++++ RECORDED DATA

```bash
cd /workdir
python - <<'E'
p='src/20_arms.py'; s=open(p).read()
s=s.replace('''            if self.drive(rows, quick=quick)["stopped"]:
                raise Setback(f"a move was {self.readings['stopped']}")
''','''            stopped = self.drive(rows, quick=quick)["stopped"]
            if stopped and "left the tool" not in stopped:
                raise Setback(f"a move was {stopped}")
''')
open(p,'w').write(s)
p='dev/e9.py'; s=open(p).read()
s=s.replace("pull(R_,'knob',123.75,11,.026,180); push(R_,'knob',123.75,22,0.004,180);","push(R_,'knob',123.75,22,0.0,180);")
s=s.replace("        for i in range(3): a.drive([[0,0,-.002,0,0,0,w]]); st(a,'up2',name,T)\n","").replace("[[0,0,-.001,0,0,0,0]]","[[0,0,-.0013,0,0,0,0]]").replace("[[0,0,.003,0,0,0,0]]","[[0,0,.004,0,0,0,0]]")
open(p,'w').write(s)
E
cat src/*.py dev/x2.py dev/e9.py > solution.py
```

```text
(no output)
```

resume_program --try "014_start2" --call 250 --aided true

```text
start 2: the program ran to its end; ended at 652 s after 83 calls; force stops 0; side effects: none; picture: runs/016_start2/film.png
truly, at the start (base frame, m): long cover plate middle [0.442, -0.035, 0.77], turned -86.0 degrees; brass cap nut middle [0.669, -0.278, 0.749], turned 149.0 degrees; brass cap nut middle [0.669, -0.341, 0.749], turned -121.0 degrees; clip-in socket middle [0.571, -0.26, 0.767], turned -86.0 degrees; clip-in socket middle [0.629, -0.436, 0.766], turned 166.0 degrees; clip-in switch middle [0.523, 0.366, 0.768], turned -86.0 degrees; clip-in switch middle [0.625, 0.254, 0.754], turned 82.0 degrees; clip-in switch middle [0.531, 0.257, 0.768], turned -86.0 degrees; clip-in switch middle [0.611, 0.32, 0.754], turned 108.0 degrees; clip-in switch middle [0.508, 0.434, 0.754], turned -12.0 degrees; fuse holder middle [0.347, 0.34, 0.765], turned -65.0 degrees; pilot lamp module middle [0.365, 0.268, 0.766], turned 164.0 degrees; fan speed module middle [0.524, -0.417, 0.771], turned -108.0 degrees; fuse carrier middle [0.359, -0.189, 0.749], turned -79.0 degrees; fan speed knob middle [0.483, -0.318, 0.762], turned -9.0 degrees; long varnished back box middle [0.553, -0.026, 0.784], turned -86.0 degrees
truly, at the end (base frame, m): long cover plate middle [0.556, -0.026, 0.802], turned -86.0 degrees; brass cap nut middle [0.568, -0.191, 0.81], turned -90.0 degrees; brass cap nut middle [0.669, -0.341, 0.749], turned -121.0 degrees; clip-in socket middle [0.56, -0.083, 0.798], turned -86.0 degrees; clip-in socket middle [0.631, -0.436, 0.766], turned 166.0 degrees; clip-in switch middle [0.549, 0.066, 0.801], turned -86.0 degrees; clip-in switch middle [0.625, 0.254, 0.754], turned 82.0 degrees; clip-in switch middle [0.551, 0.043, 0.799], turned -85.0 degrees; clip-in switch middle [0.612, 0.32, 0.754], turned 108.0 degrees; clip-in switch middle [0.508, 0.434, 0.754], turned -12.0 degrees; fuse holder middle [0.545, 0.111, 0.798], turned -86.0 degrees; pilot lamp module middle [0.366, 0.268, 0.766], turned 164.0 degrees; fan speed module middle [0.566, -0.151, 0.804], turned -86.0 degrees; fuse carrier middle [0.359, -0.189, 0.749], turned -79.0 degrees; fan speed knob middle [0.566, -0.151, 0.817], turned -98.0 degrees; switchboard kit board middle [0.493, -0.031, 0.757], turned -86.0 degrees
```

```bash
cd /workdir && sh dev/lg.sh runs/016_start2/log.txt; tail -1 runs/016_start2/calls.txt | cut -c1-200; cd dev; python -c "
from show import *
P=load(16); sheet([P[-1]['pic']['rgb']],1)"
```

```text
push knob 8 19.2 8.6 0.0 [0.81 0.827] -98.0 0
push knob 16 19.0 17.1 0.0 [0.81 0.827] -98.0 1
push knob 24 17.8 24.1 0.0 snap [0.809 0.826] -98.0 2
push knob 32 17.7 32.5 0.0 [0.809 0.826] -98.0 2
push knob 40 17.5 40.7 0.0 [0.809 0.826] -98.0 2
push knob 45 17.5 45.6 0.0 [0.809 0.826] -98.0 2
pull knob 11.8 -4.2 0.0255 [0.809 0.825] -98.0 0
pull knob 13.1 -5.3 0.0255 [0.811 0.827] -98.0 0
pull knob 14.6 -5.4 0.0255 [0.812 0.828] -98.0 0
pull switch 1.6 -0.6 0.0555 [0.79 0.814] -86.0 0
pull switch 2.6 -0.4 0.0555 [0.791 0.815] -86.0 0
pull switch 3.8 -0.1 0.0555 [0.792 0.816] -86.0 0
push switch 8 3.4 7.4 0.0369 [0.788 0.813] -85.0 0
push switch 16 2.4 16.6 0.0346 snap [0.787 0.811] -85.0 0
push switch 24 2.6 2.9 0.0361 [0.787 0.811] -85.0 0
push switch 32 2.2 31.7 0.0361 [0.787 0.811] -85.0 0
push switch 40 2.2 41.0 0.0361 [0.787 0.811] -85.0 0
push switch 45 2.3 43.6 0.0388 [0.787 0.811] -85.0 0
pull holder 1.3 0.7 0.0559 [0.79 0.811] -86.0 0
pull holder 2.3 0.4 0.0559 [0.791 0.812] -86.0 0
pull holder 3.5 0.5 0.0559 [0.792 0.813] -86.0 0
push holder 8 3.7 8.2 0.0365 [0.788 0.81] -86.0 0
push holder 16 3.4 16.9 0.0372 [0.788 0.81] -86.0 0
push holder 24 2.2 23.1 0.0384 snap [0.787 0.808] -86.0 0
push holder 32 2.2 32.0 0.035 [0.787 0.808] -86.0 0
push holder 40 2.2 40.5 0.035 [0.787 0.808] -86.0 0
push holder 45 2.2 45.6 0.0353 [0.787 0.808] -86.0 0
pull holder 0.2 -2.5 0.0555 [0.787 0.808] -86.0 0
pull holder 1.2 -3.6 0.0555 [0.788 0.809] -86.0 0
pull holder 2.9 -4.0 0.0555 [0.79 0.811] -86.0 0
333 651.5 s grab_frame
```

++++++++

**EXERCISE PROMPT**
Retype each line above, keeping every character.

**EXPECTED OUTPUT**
```bash
cd /workdir
python - <<'E'
p='src/20_arms.py'; s=open(p).read()
s=s.replace('''            if self.drive(rows, quick=quick)["stopped"]:
                raise Setback(f"a move was {self.readings['stopped']}")
''','''            stopped = self.drive(rows, quick=quick)["stopped"]
            if stopped and "left the tool" not in stopped:
                raise Setback(f"a move was {stopped}")
''')
open(p,'w').write(s)
p='dev/e9.py'; s=open(p).read()
s=s.replace("pull(R_,'knob',123.75,11,.026,180); push(R_,'knob',123.75,22,0.004,180);","push(R_,'knob',123.75,22,0.0,180);")
s=s.replace("        for i in range(3): a.drive([[0,0,-.002,0,0,0,w]]); st(a,'up2',name,T)\n","").replace("[[0,0,-.001,0,0,0,0]]","[[0,0,-.0013,0,0,0,0]]").replace("[[0,0,.003,0,0,0,0]]","[[0,0,.004,0,0,0,0]]")
open(p,'w').write(s)
E
cat src/*.py dev/x2.py dev/e9.py > solution.py
```

```text
(no output)
```

resume_program --try "014_start2" --call 250 --aided true

```text
start 2: the program ran to its end; ended at 652 s after 83 calls; force stops 0; side effects: none; picture: runs/016_start2/film.png
truly, at the start (base frame, m): long cover plate middle [0.442, -0.035, 0.77], turned -86.0 degrees; brass cap nut middle [0.669, -0.278, 0.749], turned 149.0 degrees; brass cap nut middle [0.669, -0.341, 0.749], turned -121.0 degrees; clip-in socket middle [0.571, -0.26, 0.767], turned -86.0 degrees; clip-in socket middle [0.629, -0.436, 0.766], turned 166.0 degrees; clip-in switch middle [0.523, 0.366, 0.768], turned -86.0 degrees; clip-in switch middle [0.625, 0.254, 0.754], turned 82.0 degrees; clip-in switch middle [0.531, 0.257, 0.768], turned -86.0 degrees; clip-in switch middle [0.611, 0.32, 0.754], turned 108.0 degrees; clip-in switch middle [0.508, 0.434, 0.754], turned -12.0 degrees; fuse holder middle [0.347, 0.34, 0.765], turned -65.0 degrees; pilot lamp module middle [0.365, 0.268, 0.766], turned 164.0 degrees; fan speed module middle [0.524, -0.417, 0.771], turned -108.0 degrees; fuse carrier middle [0.359, -0.189, 0.749], turned -79.0 degrees; fan speed knob middle [0.483, -0.318, 0.762], turned -9.0 degrees; long varnished back box middle [0.553, -0.026, 0.784], turned -86.0 degrees
truly, at the end (base frame, m): long cover plate middle [0.556, -0.026, 0.802], turned -86.0 degrees; brass cap nut middle [0.568, -0.191, 0.81], turned -90.0 degrees; brass cap nut middle [0.669, -0.341, 0.749], turned -121.0 degrees; clip-in socket middle [0.56, -0.083, 0.798], turned -86.0 degrees; clip-in socket middle [0.631, -0.436, 0.766], turned 166.0 degrees; clip-in switch middle [0.549, 0.066, 0.801], turned -86.0 degrees; clip-in switch middle [0.625, 0.254, 0.754], turned 82.0 degrees; clip-in switch middle [0.551, 0.043, 0.799], turned -85.0 degrees; clip-in switch middle [0.612, 0.32, 0.754], turned 108.0 degrees; clip-in switch middle [0.508, 0.434, 0.754], turned -12.0 degrees; fuse holder middle [0.545, 0.111, 0.798], turned -86.0 degrees; pilot lamp module middle [0.366, 0.268, 0.766], turned 164.0 degrees; fan speed module middle [0.566, -0.151, 0.804], turned -86.0 degrees; fuse carrier middle [0.359, -0.189, 0.749], turned -79.0 degrees; fan speed knob middle [0.566, -0.151, 0.817], turned -98.0 degrees; switchboard kit board middle [0.493, -0.031, 0.757], turned -86.0 degrees
```

```bash
cd /workdir && sh dev/lg.sh runs/016_start2/log.txt; tail -1 runs/016_start2/calls.txt | cut -c1-200; cd dev; python -c "
from show import *
P=load(16); sheet([P[-1]['pic']['rgb']],1)"
```

```text
push knob 8 19.2 8.6 0.0 [0.81 0.827] -98.0 0
push knob 16 19.0 17.1 0.0 [0.81 0.827] -98.0 1
push knob 24 17.8 24.1 0.0 snap [0.809 0.826] -98.0 2
push knob 32 17.7 32.5 0.0 [0.809 0.826] -98.0 2
push knob 40 17.5 40.7 0.0 [0.809 0.826] -98.0 2
push knob 45 17.5 45.6 0.0 [0.809 0.826] -98.0 2
pull knob 11.8 -4.2 0.0255 [0.809 0.825] -98.0 0
pull knob 13.1 -5.3 0.0255 [0.811 0.827] -98.0 0
pull knob 14.6 -5.4 0.0255 [0.812 0.828] -98.0 0
pull switch 1.6 -0.6 0.0555 [0.79 0.814] -86.0 0
pull switch 2.6 -0.4 0.0555 [0.791 0.815] -86.0 0
pull switch 3.8 -0.1 0.0555 [0.792 0.816] -86.0 0
push switch 8 3.4 7.4 0.0369 [0.788 0.813] -85.0 0
push switch 16 2.4 16.6 0.0346 snap [0.787 0.811] -85.0 0
push switch 24 2.6 2.9 0.0361 [0.787 0.811] -85.0 0
push switch 32 2.2 31.7 0.0361 [0.787 0.811] -85.0 0
push switch 40 2.2 41.0 0.0361 [0.787 0.811] -85.0 0
push switch 45 2.3 43.6 0.0388 [0.787 0.811] -85.0 0
pull holder 1.3 0.7 0.0559 [0.79 0.811] -86.0 0
pull holder 2.3 0.4 0.0559 [0.791 0.812] -86.0 0
pull holder 3.5 0.5 0.0559 [0.792 0.813] -86.0 0
push holder 8 3.7 8.2 0.0365 [0.788 0.81] -86.0 0
push holder 16 3.4 16.9 0.0372 [0.788 0.81] -86.0 0
push holder 24 2.2 23.1 0.0384 snap [0.787 0.808] -86.0 0
push holder 32 2.2 32.0 0.035 [0.787 0.808] -86.0 0
push holder 40 2.2 40.5 0.035 [0.787 0.808] -86.0 0
push holder 45 2.2 45.6 0.0353 [0.787 0.808] -86.0 0
pull holder 0.2 -2.5 0.0555 [0.787 0.808] -86.0 0
pull holder 1.2 -3.6 0.0555 [0.788 0.809] -86.0 0
pull holder 2.9 -4.0 0.0555 [0.79 0.811] -86.0 0
333 651.5 s grab_frame
```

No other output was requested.